Most crime was simple and straightforward. A killed B because B had something of value, or B cheated A in a drug deal, or B did A’s girlfriend while A was out of town. The obvious suspects almost always turned out to be the perps. Twisted conspiracies were the stuff of novels and movies.

“We’ll need to talk to Dempsey.”

“He’ll be a good source.”

“He’s a pretty good suspect too,” Liska said.

Kovac gave her a sharp look. “What’s that supposed to mean?”

“Come on, Sam. Dempsey has a lot riding on convicting Karl Dahl. You know the department has just been trying to keep a lid on him until it’s over. They won’t fire him and give the defense more ammunition than they already have against him. But as soon as that trial is over, it’sadios Stan. He can’t be the president of the Carey Moore fan club.”

Kovac chewed on a thumbnail, scowling at the possibilities. He could hear the allegations. The lead detective was obsessed. Dempsey couldn’t be in the field, because he’d had a breakdown. He wanted Dahl to be his guy; Judge Moore’s ruling was a slap in the face of his investigation…

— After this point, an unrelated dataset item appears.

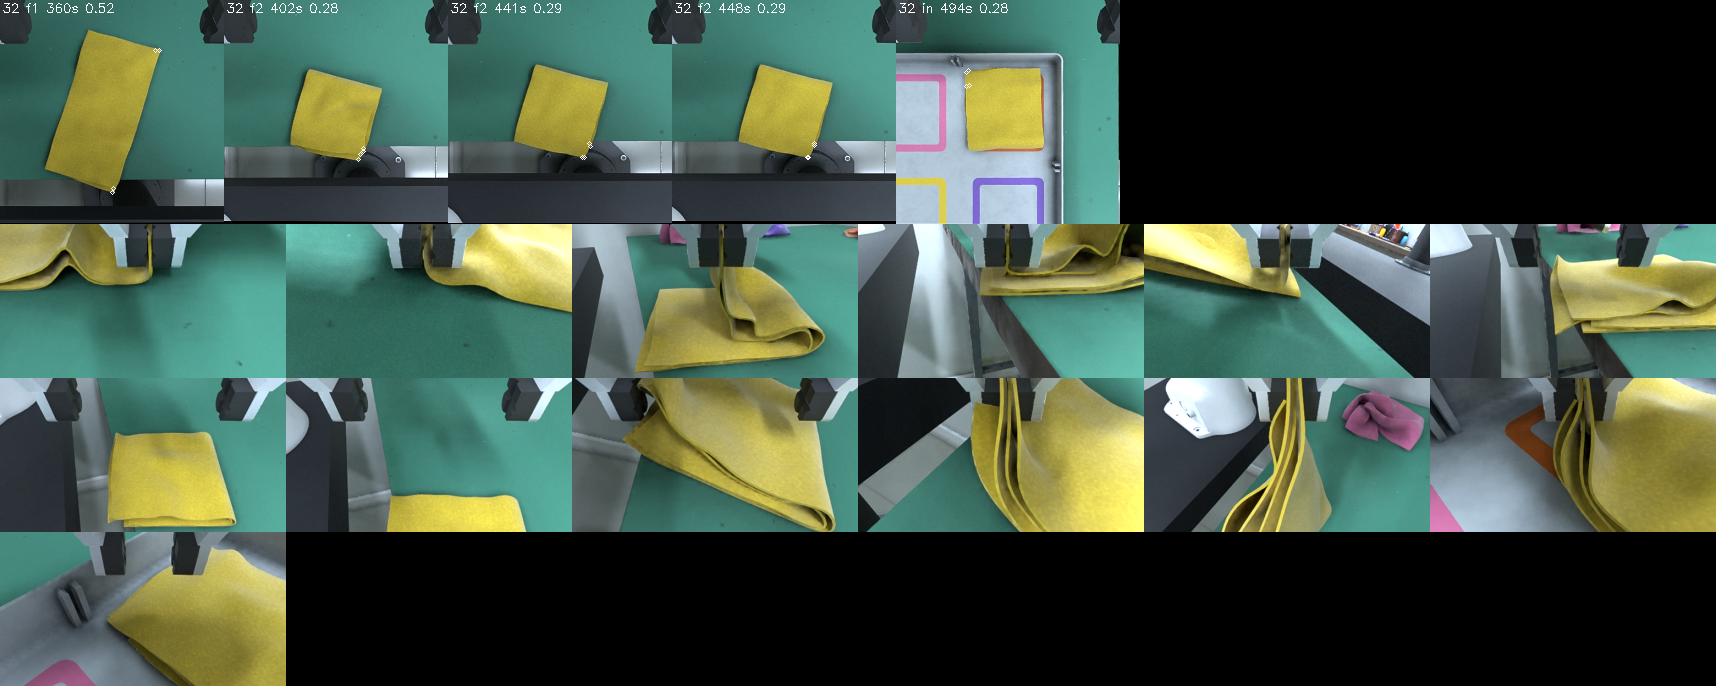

All that would be fodder anyway. The department hadn’t fired Stan Dempsey because they would have looked bad in the media and because they were afraid Dempsey would sue. Poor old Stan was screwed no matter what.

“Jesus,” Kovac muttered, rubbing his hands over his face and back through his hair. “I don’t like it.”

“Since when is this job about what we like?” Liska asked.

“I mean, talk to him, yes. Nobody knows the players in the Dahl case better than Stan.”